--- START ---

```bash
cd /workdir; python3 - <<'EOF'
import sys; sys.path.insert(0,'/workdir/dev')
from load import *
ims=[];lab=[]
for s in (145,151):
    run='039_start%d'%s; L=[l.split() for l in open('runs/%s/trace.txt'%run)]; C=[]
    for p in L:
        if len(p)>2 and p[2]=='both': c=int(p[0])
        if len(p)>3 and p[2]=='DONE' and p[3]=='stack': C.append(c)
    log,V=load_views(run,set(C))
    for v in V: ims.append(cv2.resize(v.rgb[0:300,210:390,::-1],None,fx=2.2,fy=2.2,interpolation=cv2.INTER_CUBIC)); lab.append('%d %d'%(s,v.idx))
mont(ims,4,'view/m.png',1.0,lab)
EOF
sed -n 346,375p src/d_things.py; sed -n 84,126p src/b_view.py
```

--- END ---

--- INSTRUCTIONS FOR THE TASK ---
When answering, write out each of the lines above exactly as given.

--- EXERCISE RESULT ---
```bash
cd /workdir; python3 - <<'EOF'
import sys; sys.path.insert(0,'/workdir/dev')
from load import *
ims=[];lab=[]
for s in (145,151):
    run='039_start%d'%s; L=[l.split() for l in open('runs/%s/trace.txt'%run)]; C=[]
    for p in L:
        if len(p)>2 and p[2]=='both': c=int(p[0])
        if len(p)>3 and p[2]=='DONE' and p[3]=='stack': C.append(c)
    log,V=load_views(run,set(C))
    for v in V: ims.append(cv2.resize(v.rgb[0:300,210:390,::-1],None,fx=2.2,fy=2.2,interpolation=cv2.INTER_CUBIC)); lab.append('%d %d'%(s,v.idx))
mont(ims,4,'view/m.png',1.0,lab)
EOF
sed -n 346,375p src/d_things.py; sed -n 84,126p src/b_view.py
```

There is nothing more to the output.